Hoe de Wronskian te berekenen

Posted on
Schrijver: Judy Howell
Datum Van Creatie: 27 Juli- 2021
Updatedatum: 13 Kunnen 2024
Anonim
Differential Equations - 31 - The Wronskian
Video: Differential Equations - 31 - The Wronskian

Inhoud

In de wiskunde ontstaat soms de behoefte om te bewijzen of functies in lineaire zin afhankelijk of onafhankelijk van elkaar zijn. Als u twee functies hebt die lineair afhankelijk zijn, resulteert een grafiek van de vergelijkingen van die functies in punten die elkaar overlappen.
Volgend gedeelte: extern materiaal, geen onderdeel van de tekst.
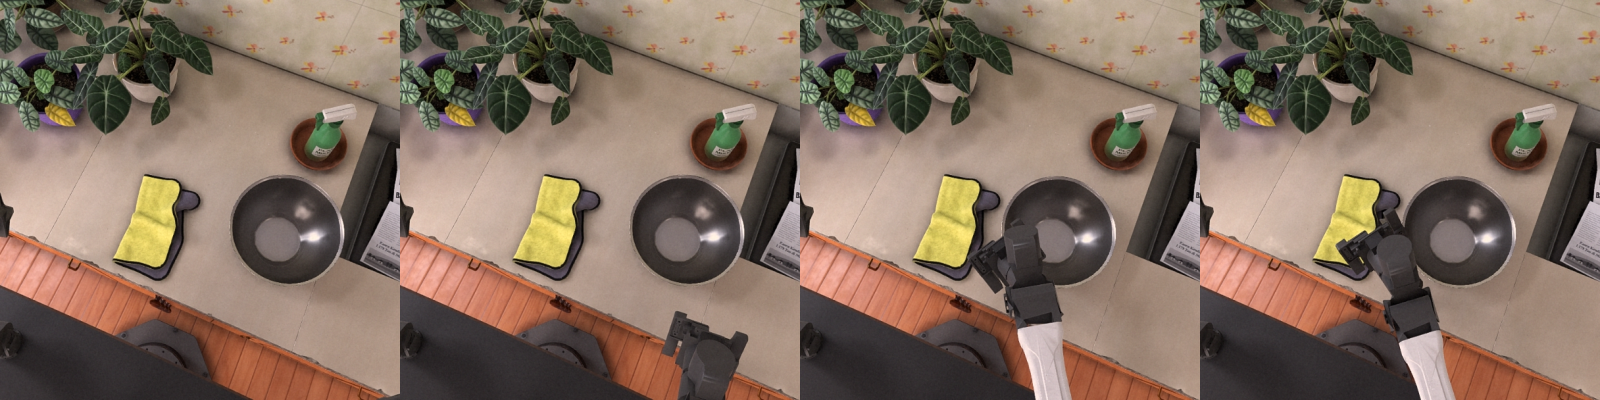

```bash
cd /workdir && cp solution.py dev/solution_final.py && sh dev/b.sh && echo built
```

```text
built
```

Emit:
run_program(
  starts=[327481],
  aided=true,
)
Functies met onafhankelijke vergelijkingen overlappen elkaar niet wanneer ze worden weergegeven. Een methode om te bepalen of functies afhankelijk of onafhankelijk zijn, is het berekenen van de Wronskian voor de functies.

Wat is een Wronskian?

De Wronskian van twee of meer functies is een zogenaamde determinant, een speciale functie die wordt gebruikt om wiskundige objecten te vergelijken en bepaalde feiten te bewijzen. In het geval van de Wronskian wordt de determinant gebruikt om afhankelijkheid of onafhankelijkheid tussen twee of meer lineaire functies te bewijzen.

De Wronskian Matrix

Om de Wronskian te berekenen voor lineaire functies, moeten de functies worden opgelost voor dezelfde waarde binnen een matrix die zowel de functies als hun afgeleiden bevat. Een voorbeeld hiervan is W (f, g) (t) = | ff((tt)) gg((tt)) |, die de Wronskian biedt voor twee functies (f en g) die worden opgelost voor een enkele waarde die groter is dan nul (t); u ziet de twee functies f (t) en g (t) in de bovenste rij van de matrix en de afgeleiden f (t) en g (t) in de onderste rij. Merk op dat de Wronskian ook voor grotere sets kan worden gebruikt. Als je bijvoorbeeld drie functies test met een Wronskian, dan kun je een matrix vullen met de functies en afgeleiden van f (t), g (t) en h (t).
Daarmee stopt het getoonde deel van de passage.